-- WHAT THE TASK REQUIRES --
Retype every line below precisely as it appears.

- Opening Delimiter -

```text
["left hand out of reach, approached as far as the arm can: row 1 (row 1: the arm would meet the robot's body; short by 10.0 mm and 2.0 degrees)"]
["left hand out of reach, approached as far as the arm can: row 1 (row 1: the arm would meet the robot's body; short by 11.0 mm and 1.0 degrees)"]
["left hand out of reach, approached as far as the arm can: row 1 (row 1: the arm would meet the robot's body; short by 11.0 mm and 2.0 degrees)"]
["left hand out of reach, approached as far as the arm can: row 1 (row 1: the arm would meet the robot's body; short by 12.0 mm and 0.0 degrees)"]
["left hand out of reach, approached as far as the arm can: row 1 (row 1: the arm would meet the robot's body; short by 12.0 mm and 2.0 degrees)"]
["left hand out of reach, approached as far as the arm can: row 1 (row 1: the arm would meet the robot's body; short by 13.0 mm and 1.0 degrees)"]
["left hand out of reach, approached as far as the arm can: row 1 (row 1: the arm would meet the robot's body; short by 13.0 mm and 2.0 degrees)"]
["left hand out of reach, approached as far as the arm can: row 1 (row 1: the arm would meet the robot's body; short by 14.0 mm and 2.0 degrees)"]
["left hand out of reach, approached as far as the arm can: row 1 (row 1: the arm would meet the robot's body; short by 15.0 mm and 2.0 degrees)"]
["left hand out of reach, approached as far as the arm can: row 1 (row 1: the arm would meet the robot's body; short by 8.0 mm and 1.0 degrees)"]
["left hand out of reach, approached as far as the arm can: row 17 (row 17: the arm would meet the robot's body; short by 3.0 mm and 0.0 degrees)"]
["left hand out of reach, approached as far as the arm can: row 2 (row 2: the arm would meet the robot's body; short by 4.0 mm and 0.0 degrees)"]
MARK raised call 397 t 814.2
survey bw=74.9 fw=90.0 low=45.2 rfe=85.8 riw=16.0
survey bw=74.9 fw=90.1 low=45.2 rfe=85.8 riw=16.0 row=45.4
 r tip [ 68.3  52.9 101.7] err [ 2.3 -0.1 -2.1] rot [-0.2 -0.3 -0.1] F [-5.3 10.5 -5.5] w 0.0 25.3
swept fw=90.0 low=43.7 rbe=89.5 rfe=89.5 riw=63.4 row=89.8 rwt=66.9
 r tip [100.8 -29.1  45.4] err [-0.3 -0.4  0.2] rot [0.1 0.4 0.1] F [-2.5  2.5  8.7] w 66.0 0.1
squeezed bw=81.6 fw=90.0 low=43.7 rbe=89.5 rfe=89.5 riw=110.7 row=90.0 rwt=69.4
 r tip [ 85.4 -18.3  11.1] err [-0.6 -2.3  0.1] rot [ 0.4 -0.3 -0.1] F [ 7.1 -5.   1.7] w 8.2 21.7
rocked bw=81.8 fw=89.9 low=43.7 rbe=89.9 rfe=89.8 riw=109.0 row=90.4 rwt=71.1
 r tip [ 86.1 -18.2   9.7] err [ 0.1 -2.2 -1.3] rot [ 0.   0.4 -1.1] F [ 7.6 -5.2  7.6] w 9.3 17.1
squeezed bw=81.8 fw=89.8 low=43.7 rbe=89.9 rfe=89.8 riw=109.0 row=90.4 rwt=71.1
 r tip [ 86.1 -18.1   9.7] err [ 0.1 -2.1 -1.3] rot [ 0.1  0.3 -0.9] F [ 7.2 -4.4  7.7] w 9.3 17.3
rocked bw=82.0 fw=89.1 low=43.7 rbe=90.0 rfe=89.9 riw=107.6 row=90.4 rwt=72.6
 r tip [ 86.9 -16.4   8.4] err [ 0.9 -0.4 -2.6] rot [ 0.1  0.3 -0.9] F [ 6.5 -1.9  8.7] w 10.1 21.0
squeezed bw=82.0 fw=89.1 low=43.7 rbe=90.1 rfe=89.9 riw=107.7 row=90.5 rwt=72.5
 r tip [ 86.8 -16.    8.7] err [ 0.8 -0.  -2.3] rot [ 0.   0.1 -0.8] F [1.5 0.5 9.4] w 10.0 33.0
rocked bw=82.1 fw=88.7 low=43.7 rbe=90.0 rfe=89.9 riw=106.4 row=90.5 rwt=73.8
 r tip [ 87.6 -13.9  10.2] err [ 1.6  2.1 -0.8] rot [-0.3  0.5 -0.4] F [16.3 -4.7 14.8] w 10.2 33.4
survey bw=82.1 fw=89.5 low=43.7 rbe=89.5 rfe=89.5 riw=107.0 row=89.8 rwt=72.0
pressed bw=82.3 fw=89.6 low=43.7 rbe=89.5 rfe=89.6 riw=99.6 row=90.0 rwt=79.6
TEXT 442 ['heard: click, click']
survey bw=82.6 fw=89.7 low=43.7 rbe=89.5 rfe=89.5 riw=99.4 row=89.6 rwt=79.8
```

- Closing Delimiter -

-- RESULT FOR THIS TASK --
```text
["left hand out of reach, approached as far as the arm can: row 1 (row 1: the arm would meet the robot's body; short by 10.0 mm and 2.0 degrees)"]
["left hand out of reach, approached as far as the arm can: row 1 (row 1: the arm would meet the robot's body; short by 11.0 mm and 1.0 degrees)"]
["left hand out of reach, approached as far as the arm can: row 1 (row 1: the arm would meet the robot's body; short by 11.0 mm and 2.0 degrees)"]
["left hand out of reach, approached as far as the arm can: row 1 (row 1: the arm would meet the robot's body; short by 12.0 mm and 0.0 degrees)"]
["left hand out of reach, approached as far as the arm can: row 1 (row 1: the arm would meet the robot's body; short by 12.0 mm and 2.0 degrees)"]
["left hand out of reach, approached as far as the arm can: row 1 (row 1: the arm would meet the robot's body; short by 13.0 mm and 1.0 degrees)"]
["left hand out of reach, approached as far as the arm can: row 1 (row 1: the arm would meet the robot's body; short by 13.0 mm and 2.0 degrees)"]
["left hand out of reach, approached as far as the arm can: row 1 (row 1: the arm would meet the robot's body; short by 14.0 mm and 2.0 degrees)"]
["left hand out of reach, approached as far as the arm can: row 1 (row 1: the arm would meet the robot's body; short by 15.0 mm and 2.0 degrees)"]
["left hand out of reach, approached as far as the arm can: row 1 (row 1: the arm would meet the robot's body; short by 8.0 mm and 1.0 degrees)"]
["left hand out of reach, approached as far as the arm can: row 17 (row 17: the arm would meet the robot's body; short by 3.0 mm and 0.0 degrees)"]
["left hand out of reach, approached as far as the arm can: row 2 (row 2: the arm would meet the robot's body; short by 4.0 mm and 0.0 degrees)"]
MARK raised call 397 t 814.2
survey bw=74.9 fw=90.0 low=45.2 rfe=85.8 riw=16.0
survey bw=74.9 fw=90.1 low=45.2 rfe=85.8 riw=16.0 row=45.4
 r tip [ 68.3  52.9 101.7] err [ 2.3 -0.1 -2.1] rot [-0.2 -0.3 -0.1] F [-5.3 10.5 -5.5] w 0.0 25.3
swept fw=90.0 low=43.7 rbe=89.5 rfe=89.5 riw=63.4 row=89.8 rwt=66.9
 r tip [100.8 -29.1  45.4] err [-0.3 -0.4  0.2] rot [0.1 0.4 0.1] F [-2.5  2.5  8.7] w 66.0 0.1
squeezed bw=81.6 fw=90.0 low=43.7 rbe=89.5 rfe=89.5 riw=110.7 row=90.0 rwt=69.4
 r tip [ 85.4 -18.3  11.1] err [-0.6 -2.3  0.1] rot [ 0.4 -0.3 -0.1] F [ 7.1 -5.   1.7] w 8.2 21.7
rocked bw=81.8 fw=89.9 low=43.7 rbe=89.9 rfe=89.8 riw=109.0 row=90.4 rwt=71.1
 r tip [ 86.1 -18.2   9.7] err [ 0.1 -2.2 -1.3] rot [ 0.   0.4 -1.1] F [ 7.6 -5.2  7.6] w 9.3 17.1
squeezed bw=81.8 fw=89.8 low=43.7 rbe=89.9 rfe=89.8 riw=109.0 row=90.4 rwt=71.1
 r tip [ 86.1 -18.1   9.7] err [ 0.1 -2.1 -1.3] rot [ 0.1  0.3 -0.9] F [ 7.2 -4.4  7.7] w 9.3 17.3
rocked bw=82.0 fw=89.1 low=43.7 rbe=90.0 rfe=89.9 riw=107.6 row=90.4 rwt=72.6
 r tip [ 86.9 -16.4   8.4] err [ 0.9 -0.4 -2.6] rot [ 0.1  0.3 -0.9] F [ 6.5 -1.9  8.7] w 10.1 21.0
squeezed bw=82.0 fw=89.1 low=43.7 rbe=90.1 rfe=89.9 riw=107.7 row=90.5 rwt=72.5
 r tip [ 86.8 -16.    8.7] err [ 0.8 -0.  -2.3] rot [ 0.   0.1 -0.8] F [1.5 0.5 9.4] w 10.0 33.0
rocked bw=82.1 fw=88.7 low=43.7 rbe=90.0 rfe=89.9 riw=106.4 row=90.5 rwt=73.8
 r tip [ 87.6 -13.9  10.2] err [ 1.6  2.1 -0.8] rot [-0.3  0.5 -0.4] F [16.3 -4.7 14.8] w 10.2 33.4
survey bw=82.1 fw=89.5 low=43.7 rbe=89.5 rfe=89.5 riw=107.0 row=89.8 rwt=72.0
pressed bw=82.3 fw=89.6 low=43.7 rbe=89.5 rfe=89.6 riw=99.6 row=90.0 rwt=79.6
TEXT 442 ['heard: click, click']
survey bw=82.6 fw=89.7 low=43.7 rbe=89.5 rfe=89.5 riw=99.4 row=89.6 rwt=79.8
```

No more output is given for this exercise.